Database Reference
In-Depth Information
Figure 23-9. Deadlock due to lock partitioning (Step 2)
While this could happen with any object-level non-intent lock type, one of the most common scenarios is
partitioned table-related operations, such as partition switch or partition function alteration. Those operations
require schema modification (Sch-M) locks that often lead to deadlocks on busy systems when many sessions are
accessing the same object. Unfortunately, there is very little you can do about it. Lock partitioning cannot be disabled
through documented approaches. There is the undocumented trace flag T1229 that does the trick, however using
undocumented trace flags is dangerous and not recommended in production.
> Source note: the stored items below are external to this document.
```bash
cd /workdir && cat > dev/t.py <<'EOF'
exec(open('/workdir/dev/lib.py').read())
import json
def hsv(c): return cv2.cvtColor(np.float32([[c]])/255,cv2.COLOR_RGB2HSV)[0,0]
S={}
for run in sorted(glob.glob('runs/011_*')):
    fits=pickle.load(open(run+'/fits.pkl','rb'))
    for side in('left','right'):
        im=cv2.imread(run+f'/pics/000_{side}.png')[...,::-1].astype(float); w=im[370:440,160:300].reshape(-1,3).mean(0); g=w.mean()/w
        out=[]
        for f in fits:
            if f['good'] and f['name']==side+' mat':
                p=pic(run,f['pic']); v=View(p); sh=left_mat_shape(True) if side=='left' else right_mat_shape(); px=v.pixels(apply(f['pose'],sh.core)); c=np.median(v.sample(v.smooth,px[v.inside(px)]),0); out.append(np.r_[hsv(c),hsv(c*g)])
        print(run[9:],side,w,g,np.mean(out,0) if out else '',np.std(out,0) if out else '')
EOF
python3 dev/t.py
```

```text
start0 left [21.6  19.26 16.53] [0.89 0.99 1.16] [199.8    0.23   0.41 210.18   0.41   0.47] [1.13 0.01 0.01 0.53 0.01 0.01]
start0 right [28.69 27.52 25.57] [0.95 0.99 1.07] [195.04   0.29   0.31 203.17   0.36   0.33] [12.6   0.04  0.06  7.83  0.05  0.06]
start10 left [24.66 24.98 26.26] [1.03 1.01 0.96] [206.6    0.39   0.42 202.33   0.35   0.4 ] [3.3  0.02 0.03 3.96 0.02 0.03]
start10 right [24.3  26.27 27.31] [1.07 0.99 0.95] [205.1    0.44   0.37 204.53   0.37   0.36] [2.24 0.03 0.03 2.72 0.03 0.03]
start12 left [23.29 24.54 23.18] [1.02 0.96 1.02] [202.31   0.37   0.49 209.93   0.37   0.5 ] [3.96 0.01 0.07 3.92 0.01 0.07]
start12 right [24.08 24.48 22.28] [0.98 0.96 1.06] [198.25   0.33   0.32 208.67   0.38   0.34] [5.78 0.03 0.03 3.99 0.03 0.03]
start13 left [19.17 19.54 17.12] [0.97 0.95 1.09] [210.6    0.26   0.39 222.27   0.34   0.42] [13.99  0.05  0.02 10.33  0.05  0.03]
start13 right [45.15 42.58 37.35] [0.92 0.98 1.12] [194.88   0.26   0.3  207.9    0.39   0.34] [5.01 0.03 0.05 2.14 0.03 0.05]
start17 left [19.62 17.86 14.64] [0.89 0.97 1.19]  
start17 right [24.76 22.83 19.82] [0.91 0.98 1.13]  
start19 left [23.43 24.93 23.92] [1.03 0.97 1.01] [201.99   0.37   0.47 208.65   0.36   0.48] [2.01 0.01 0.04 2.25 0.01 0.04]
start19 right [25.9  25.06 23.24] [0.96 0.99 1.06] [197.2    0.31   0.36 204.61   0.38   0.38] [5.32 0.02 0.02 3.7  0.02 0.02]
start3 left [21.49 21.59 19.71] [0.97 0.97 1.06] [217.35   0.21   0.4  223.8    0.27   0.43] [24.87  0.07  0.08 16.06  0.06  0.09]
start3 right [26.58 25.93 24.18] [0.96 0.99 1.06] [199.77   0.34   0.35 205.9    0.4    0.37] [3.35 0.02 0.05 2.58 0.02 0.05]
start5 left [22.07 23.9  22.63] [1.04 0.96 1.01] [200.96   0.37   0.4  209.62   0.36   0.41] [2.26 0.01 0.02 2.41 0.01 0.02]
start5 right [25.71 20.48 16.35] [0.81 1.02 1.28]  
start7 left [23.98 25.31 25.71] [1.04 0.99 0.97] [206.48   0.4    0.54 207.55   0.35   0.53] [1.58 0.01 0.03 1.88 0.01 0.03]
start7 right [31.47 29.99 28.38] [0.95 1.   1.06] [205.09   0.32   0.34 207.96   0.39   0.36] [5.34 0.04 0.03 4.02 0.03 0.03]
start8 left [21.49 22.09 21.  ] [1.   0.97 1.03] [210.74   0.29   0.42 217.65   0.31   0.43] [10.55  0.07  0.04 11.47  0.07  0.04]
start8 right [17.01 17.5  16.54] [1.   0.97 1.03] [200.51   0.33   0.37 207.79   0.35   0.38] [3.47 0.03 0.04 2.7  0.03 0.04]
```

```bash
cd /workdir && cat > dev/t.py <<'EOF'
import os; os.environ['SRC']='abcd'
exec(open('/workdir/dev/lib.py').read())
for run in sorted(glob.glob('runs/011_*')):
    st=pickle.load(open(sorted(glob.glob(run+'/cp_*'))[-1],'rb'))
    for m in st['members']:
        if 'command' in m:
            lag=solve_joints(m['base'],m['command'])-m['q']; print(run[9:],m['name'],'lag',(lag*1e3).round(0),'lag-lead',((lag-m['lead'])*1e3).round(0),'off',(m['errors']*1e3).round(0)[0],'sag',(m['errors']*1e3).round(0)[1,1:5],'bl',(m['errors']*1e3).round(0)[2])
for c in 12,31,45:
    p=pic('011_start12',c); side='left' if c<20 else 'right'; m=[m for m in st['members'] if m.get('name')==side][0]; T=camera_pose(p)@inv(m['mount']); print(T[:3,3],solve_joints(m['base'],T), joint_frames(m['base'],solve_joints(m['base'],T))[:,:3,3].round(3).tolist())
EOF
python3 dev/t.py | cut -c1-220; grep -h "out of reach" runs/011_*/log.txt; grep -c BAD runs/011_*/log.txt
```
With lock partitioning in place, the best option that you have is implementing retry logic using TRY/CATCH around
DDL statements. A SET DEADLOCK_PRIORITY boost could also help reduce the chance that a DDL session will be
chosen as the deadlock victim.
In cases where you have a dedicated data access tier and full control around it, you can also use application
locks, which are not subject to lock partitioning to serialize access to the table. With such an implementation, all DML
queries would need to acquire shared (S) application lock while DDL code would use exclusive (X) application lock.
Obviously, this method introduces a fair amount of extra work for the implementation.
Information about lock partitions is available in the sys.dm_tran_locks DMV via the resource_lock_partition
column and also in the BigIntData1 column in the SQL Trace Locks events. It is also available in the deadlock graph.